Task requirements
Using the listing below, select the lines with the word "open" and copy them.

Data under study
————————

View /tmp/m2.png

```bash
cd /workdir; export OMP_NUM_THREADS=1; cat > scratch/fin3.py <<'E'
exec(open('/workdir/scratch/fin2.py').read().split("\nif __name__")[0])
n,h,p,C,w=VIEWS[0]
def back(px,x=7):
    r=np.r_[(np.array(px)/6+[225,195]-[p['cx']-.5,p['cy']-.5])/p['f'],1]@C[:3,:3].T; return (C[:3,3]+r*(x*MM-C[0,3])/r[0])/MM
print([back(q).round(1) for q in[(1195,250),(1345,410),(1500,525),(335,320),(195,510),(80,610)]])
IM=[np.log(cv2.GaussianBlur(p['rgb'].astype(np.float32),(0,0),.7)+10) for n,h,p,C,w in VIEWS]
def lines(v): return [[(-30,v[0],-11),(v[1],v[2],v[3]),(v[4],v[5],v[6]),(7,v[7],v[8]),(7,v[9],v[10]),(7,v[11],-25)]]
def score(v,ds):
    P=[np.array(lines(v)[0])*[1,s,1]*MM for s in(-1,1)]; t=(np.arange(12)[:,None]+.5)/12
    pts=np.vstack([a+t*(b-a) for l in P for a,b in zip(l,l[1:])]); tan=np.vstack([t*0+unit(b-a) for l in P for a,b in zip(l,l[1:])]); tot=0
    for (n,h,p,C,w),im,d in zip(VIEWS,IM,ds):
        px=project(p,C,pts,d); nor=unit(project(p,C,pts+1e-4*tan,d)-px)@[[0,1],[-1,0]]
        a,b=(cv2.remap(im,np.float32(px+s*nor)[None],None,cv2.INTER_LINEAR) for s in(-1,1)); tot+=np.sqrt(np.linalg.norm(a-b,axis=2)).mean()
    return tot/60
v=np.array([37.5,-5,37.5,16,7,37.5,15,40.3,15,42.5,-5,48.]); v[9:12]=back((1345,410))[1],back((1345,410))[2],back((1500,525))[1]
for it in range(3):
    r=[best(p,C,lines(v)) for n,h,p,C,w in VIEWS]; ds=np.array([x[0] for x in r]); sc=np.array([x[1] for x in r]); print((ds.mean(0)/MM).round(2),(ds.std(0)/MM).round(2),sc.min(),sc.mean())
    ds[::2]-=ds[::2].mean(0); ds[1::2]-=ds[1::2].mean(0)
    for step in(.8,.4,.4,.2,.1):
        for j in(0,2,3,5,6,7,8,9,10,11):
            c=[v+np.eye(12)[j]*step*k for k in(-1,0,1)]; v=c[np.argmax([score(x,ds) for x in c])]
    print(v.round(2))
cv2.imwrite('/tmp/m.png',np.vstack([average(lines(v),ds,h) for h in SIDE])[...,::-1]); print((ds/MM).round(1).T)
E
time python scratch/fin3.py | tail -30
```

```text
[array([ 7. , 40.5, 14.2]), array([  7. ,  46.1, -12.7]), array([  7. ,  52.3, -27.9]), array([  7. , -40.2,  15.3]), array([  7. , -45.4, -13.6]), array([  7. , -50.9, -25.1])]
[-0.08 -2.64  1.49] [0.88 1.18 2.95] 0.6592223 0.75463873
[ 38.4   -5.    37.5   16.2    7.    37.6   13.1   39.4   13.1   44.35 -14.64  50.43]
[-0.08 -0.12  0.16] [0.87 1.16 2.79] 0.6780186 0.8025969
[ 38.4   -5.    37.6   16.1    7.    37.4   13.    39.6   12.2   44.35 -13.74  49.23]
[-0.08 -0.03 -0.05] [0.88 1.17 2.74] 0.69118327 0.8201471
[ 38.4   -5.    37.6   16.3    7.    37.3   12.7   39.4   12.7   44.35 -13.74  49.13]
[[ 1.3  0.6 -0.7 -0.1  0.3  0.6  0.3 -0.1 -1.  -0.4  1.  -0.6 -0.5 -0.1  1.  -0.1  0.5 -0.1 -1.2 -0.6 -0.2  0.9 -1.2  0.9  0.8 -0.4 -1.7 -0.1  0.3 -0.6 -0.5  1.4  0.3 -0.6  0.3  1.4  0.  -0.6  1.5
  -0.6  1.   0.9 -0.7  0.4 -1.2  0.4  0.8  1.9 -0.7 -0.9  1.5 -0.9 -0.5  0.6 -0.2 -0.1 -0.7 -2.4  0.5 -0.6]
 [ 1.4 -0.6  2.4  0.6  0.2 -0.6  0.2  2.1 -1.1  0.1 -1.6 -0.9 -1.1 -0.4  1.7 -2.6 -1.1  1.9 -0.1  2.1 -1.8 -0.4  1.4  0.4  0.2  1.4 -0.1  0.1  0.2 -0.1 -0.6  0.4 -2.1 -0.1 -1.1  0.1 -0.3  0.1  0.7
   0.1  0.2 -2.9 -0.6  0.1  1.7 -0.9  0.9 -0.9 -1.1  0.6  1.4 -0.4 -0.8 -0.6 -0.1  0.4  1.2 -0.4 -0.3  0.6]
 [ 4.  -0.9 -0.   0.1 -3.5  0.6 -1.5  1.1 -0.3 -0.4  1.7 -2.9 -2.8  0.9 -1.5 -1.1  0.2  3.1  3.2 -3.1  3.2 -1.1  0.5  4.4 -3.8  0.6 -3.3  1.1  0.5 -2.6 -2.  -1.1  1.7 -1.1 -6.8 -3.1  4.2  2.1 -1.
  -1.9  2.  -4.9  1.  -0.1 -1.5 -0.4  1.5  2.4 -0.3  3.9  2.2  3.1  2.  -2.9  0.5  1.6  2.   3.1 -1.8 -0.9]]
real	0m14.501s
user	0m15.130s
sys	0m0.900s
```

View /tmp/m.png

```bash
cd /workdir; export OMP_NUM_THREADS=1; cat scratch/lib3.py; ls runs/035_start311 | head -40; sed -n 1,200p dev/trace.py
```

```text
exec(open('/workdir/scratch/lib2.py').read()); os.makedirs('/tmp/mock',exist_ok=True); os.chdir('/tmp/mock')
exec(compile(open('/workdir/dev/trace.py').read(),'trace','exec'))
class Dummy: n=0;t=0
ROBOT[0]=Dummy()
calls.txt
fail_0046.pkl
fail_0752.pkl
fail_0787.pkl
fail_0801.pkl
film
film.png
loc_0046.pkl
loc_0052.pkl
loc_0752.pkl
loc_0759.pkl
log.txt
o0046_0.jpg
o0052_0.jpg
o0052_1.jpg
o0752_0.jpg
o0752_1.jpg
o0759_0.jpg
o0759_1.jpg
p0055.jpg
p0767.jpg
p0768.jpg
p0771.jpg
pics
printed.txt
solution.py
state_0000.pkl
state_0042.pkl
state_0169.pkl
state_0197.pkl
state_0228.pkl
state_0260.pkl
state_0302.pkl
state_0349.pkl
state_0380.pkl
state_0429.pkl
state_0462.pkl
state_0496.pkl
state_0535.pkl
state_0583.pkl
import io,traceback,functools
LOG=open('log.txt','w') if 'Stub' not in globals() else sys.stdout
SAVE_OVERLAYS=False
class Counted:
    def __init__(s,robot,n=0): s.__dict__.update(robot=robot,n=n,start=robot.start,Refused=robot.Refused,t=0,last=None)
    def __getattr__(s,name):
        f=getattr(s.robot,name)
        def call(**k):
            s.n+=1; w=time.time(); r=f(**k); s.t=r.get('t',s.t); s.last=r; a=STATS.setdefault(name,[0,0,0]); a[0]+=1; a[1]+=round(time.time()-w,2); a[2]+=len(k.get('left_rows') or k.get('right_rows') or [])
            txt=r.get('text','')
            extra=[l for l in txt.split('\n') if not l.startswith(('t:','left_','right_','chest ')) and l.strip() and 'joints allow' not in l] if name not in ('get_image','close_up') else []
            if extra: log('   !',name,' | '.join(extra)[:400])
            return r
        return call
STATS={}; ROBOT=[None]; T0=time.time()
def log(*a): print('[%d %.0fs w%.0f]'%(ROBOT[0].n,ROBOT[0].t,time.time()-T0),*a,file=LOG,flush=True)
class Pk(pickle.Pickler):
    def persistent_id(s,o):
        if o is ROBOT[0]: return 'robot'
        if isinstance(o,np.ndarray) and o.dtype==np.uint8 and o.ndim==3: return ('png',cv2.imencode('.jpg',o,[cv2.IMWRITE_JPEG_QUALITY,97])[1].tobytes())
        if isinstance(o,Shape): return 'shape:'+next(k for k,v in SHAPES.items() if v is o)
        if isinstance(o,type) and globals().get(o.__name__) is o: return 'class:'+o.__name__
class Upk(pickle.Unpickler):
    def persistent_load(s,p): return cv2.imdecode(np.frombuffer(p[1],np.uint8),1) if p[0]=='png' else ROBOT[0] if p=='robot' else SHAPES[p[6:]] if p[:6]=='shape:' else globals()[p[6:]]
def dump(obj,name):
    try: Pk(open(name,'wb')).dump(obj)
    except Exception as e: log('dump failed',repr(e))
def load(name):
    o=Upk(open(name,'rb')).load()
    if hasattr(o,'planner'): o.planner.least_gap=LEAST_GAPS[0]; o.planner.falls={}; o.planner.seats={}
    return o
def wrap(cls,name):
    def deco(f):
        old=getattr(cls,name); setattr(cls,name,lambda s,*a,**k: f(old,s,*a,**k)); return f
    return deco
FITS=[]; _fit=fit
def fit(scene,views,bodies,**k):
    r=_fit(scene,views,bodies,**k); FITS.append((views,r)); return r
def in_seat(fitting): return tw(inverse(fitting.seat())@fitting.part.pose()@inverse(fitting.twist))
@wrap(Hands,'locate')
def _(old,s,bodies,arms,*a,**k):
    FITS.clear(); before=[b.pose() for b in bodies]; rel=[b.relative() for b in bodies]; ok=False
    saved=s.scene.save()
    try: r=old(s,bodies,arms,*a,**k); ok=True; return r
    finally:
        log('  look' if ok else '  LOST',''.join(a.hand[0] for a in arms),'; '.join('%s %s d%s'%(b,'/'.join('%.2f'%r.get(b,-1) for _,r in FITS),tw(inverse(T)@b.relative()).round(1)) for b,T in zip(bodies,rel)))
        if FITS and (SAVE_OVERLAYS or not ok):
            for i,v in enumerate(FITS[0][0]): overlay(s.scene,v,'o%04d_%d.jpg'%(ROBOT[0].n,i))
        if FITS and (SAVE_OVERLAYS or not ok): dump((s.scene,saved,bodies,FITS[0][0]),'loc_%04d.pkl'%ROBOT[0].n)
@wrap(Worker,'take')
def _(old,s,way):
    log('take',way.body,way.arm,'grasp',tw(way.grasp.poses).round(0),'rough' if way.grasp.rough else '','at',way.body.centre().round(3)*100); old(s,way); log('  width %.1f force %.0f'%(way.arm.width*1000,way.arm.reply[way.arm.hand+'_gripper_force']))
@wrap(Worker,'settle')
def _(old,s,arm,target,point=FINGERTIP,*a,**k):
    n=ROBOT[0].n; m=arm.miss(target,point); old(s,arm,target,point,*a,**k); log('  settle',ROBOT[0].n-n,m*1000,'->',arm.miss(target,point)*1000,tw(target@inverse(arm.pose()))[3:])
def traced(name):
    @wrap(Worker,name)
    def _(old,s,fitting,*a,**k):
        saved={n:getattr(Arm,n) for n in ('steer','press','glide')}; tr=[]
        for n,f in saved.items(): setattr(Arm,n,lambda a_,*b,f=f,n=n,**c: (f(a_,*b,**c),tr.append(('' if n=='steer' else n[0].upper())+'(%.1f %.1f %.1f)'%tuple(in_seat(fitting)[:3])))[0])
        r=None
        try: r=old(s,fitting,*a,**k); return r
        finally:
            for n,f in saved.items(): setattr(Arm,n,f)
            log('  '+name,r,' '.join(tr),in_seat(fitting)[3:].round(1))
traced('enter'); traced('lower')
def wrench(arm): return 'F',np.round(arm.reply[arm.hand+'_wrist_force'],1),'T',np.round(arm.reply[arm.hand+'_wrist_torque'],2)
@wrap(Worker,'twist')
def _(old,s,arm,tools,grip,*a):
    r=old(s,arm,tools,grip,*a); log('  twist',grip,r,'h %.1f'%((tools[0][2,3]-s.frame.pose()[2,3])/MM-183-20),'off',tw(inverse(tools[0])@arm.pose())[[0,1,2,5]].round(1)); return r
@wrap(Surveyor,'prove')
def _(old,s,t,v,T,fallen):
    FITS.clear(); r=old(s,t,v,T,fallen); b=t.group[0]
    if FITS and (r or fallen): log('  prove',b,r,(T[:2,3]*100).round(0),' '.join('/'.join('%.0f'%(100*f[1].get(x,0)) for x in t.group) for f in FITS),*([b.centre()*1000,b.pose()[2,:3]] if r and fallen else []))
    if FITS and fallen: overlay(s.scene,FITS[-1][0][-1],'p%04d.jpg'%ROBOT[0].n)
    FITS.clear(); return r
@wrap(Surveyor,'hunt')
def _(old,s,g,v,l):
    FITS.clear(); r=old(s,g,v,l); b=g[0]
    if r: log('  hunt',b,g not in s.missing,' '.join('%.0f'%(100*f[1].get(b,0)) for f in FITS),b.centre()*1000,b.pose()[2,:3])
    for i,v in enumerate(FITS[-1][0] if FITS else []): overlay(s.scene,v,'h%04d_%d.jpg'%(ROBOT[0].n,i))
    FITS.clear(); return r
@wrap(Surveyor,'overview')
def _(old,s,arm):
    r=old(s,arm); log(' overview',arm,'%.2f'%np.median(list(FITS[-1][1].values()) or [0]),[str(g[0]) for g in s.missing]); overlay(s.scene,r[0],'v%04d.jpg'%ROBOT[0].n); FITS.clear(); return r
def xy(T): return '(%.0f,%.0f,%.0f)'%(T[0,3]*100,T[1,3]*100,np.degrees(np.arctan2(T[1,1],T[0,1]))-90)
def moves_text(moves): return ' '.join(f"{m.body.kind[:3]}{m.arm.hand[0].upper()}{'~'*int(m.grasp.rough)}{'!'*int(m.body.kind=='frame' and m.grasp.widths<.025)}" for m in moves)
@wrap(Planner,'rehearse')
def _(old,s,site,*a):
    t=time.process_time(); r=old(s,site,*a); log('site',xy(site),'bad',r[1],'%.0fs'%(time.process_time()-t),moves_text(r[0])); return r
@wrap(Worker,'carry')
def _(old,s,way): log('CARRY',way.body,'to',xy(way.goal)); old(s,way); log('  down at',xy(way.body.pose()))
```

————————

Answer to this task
exec(open('/workdir/scratch/fin2.py').read().split("\nif __name__")[0])
exec(open('/workdir/scratch/lib2.py').read()); os.makedirs('/tmp/mock',exist_ok=True); os.chdir('/tmp/mock')
exec(compile(open('/workdir/dev/trace.py').read(),'trace','exec'))
LOG=open('log.txt','w') if 'Stub' not in globals() else sys.stdout
    try: Pk(open(name,'wb')).dump(obj)
    o=Upk(open(name,'rb')).load()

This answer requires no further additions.